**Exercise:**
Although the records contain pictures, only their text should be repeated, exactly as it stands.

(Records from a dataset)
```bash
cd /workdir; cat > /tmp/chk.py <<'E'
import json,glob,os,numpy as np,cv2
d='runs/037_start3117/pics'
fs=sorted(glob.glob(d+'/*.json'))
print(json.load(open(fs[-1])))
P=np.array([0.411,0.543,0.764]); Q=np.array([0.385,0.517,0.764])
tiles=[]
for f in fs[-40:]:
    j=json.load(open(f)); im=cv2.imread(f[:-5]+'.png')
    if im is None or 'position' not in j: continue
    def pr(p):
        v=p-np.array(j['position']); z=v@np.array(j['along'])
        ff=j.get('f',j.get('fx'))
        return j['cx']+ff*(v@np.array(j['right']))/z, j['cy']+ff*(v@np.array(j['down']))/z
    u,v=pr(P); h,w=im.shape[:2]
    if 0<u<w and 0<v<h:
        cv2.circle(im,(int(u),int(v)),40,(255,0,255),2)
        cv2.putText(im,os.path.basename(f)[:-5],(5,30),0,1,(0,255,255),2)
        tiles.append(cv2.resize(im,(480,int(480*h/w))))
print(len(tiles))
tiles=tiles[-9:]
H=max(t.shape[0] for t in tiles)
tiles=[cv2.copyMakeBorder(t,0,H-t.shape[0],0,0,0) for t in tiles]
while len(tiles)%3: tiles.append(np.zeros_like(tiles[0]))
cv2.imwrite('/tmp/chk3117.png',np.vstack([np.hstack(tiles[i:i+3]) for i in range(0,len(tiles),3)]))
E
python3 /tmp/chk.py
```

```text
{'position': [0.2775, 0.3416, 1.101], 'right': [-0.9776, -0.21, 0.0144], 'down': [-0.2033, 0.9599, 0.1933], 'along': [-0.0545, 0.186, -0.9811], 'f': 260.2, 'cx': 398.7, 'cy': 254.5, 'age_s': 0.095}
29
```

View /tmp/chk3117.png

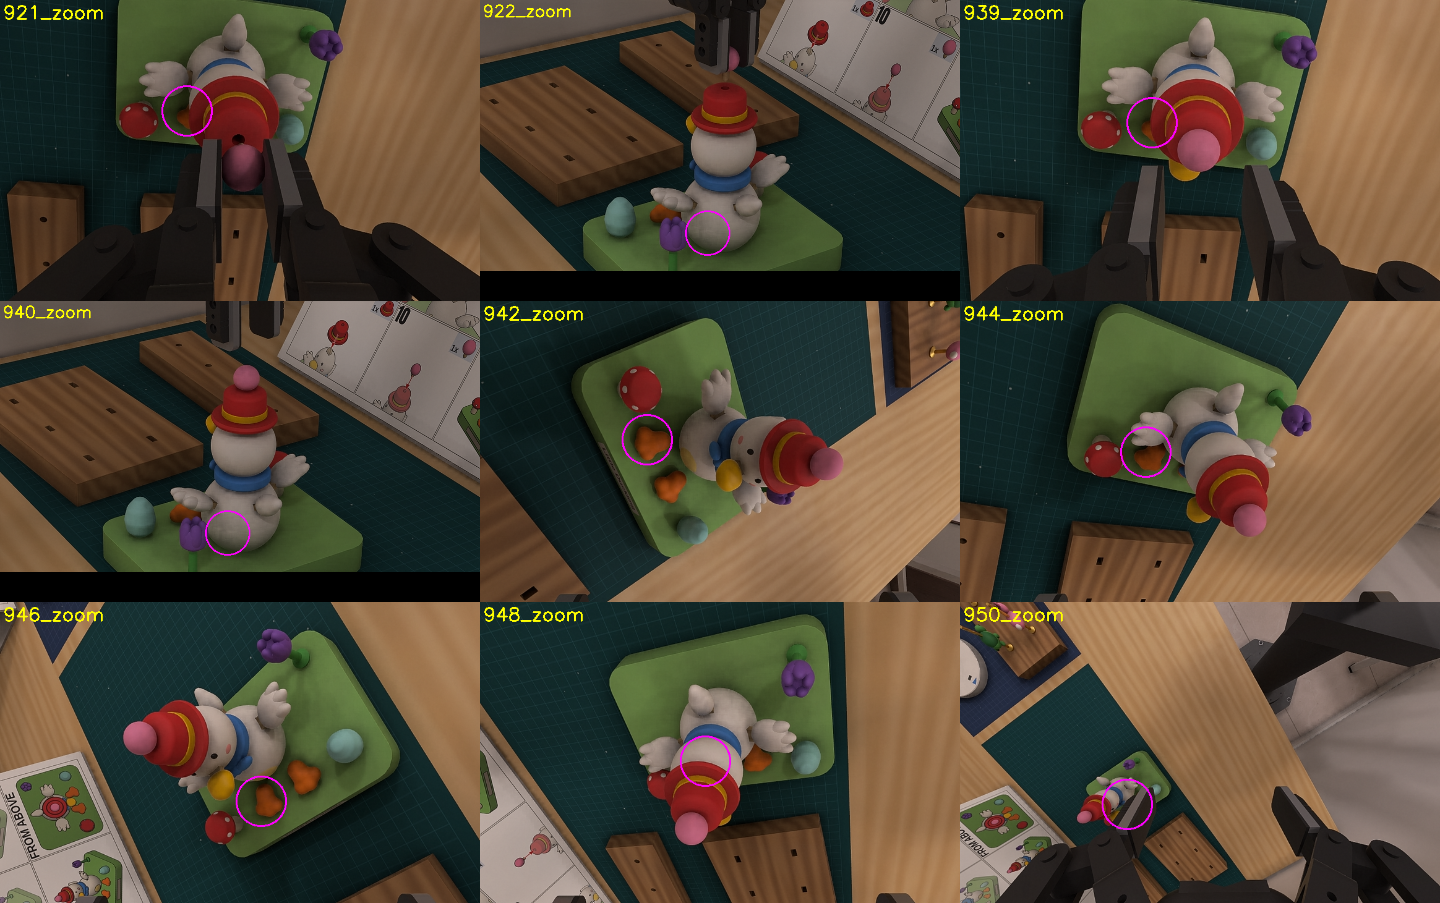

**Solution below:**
```bash
cd /workdir; cat > /tmp/chk.py <<'E'
import json,glob,os,numpy as np,cv2
d='runs/037_start3117/pics'
fs=sorted(glob.glob(d+'/*.json'))
print(json.load(open(fs[-1])))
P=np.array([0.411,0.543,0.764]); Q=np.array([0.385,0.517,0.764])
tiles=[]
for f in fs[-40:]:
    j=json.load(open(f)); im=cv2.imread(f[:-5]+'.png')
    if im is None or 'position' not in j: continue
    def pr(p):
        v=p-np.array(j['position']); z=v@np.array(j['along'])
        ff=j.get('f',j.get('fx'))
        return j['cx']+ff*(v@np.array(j['right']))/z, j['cy']+ff*(v@np.array(j['down']))/z
    u,v=pr(P); h,w=im.shape[:2]
    if 0<u<w and 0<v<h:
        cv2.circle(im,(int(u),int(v)),40,(255,0,255),2)
        cv2.putText(im,os.path.basename(f)[:-5],(5,30),0,1,(0,255,255),2)
        tiles.append(cv2.resize(im,(480,int(480*h/w))))
print(len(tiles))
tiles=tiles[-9:]
H=max(t.shape[0] for t in tiles)
tiles=[cv2.copyMakeBorder(t,0,H-t.shape[0],0,0,0) for t in tiles]
while len(tiles)%3: tiles.append(np.zeros_like(tiles[0]))
cv2.imwrite('/tmp/chk3117.png',np.vstack([np.hstack(tiles[i:i+3]) for i in range(0,len(tiles),3)]))
E
python3 /tmp/chk.py
```

```text
{'position': [0.2775, 0.3416, 1.101], 'right': [-0.9776, -0.21, 0.0144], 'down': [-0.2033, 0.9599, 0.1933], 'along': [-0.0545, 0.186, -0.9811], 'f': 260.2, 'cx': 398.7, 'cy': 254.5, 'age_s': 0.095}
29
```

View /tmp/chk3117.png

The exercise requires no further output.